I love eagles, his touch, willing girl's precious offer.
side cleaning shocking the lip print, while shedding tears, I did not quiet the world of men that have not Touxing, eagles run day and night, in the business go, that is not wet feet. As long as the eagle know my way home, I love me, I do not want too much of the care and past the same pain.
wedding quickly approaching, I and the military to try on the wedding, through the toilet of the gap, pinching the two thousand dollars, Fanchuang flee.
(9)
(3)
loudly scold Eagle, you're not really good friends, wins the love gearing up teeth, the situation should the eagle devouring a general. I stand in front of the eagle, looking at the Sheng sneer.

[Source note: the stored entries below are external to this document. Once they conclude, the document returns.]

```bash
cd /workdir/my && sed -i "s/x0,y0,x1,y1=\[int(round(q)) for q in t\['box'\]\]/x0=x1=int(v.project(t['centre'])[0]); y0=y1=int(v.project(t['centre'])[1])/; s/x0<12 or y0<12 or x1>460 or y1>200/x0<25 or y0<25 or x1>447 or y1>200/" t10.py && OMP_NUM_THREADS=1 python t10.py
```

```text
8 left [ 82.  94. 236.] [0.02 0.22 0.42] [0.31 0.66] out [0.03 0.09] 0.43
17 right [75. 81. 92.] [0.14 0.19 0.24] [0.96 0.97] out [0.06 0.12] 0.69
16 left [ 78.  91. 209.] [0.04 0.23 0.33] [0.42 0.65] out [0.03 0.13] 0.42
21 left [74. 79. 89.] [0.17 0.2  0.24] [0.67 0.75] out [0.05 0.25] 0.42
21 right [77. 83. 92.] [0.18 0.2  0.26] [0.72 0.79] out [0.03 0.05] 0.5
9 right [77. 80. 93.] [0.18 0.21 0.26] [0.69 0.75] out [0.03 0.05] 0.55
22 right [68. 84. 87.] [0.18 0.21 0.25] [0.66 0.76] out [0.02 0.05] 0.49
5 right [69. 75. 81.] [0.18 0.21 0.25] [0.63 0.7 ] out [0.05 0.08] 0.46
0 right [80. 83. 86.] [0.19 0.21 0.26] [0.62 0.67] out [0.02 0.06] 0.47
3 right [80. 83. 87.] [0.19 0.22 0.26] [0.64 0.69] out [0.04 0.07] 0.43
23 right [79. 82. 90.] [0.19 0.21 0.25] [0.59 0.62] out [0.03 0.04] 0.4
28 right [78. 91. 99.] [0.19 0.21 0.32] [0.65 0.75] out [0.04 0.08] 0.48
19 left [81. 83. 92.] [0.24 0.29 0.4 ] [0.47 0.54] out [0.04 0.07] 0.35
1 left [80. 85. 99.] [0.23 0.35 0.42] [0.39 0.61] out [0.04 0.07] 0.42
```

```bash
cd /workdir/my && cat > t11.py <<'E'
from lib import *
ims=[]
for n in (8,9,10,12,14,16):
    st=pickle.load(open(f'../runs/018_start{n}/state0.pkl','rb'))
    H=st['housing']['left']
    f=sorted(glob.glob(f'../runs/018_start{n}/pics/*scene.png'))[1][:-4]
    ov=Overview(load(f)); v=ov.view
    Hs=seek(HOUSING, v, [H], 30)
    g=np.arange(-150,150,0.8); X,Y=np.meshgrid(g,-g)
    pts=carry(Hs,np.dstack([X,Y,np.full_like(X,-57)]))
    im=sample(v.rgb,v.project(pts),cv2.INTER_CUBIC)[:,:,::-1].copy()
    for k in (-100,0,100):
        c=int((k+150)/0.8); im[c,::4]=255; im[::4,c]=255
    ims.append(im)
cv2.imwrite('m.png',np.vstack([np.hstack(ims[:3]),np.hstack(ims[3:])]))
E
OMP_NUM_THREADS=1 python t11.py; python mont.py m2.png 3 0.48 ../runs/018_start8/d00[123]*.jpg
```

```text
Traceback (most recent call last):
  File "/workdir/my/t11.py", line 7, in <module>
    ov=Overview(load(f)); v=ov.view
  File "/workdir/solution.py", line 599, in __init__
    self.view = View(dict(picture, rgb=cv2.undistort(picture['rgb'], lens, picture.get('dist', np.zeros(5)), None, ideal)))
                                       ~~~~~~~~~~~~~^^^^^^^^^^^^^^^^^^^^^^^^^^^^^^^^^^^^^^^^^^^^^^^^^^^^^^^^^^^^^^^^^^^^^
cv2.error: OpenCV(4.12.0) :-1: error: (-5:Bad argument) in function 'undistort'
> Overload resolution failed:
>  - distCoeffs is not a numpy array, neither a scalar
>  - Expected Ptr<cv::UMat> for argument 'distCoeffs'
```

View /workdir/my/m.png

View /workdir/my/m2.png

Editor language: grasp are not allowed to love, to leave is the best choice.
- Inscription
my heart the sense of pain, love, really sometimes people can enter heaven, sometimes people fall into the hell of it!
Eagle walked into my room, came into my life, a lonely house, with a touching melody, seemed angry and warm.
I and hi no prior rendering, all natural, lingering in the hotel that night and hi, his collision reminds me of Eagle, in those days, he rented rooms in Shenzhen and hi crave my body time and again, never weary, grew in courage. I tried with and a joy, the groan, the level of scattered, a Yinmi song, so that hi unable to stop.
I never said to love you, how Crosses love of the absurd to talk about, along, I regard you as close to his brother. Do you want to lose even this is only the mutual affection.
Illustrious, covered with wounds, with tattoos, face with evil relative to land rogue, renowned for the military are very respectful, calls out army brother. Army gang fights, robbery, drug trafficking, abductions buying population, doing everything. Finally one day became public, the to arena friendship, the one who pleaded guilty to imprisonment. In prison, often wrote my confession of their own ignorance, and certain to turn over a new leaf out, my good words to comfort, repent and be saved, the future, the sky cloudless.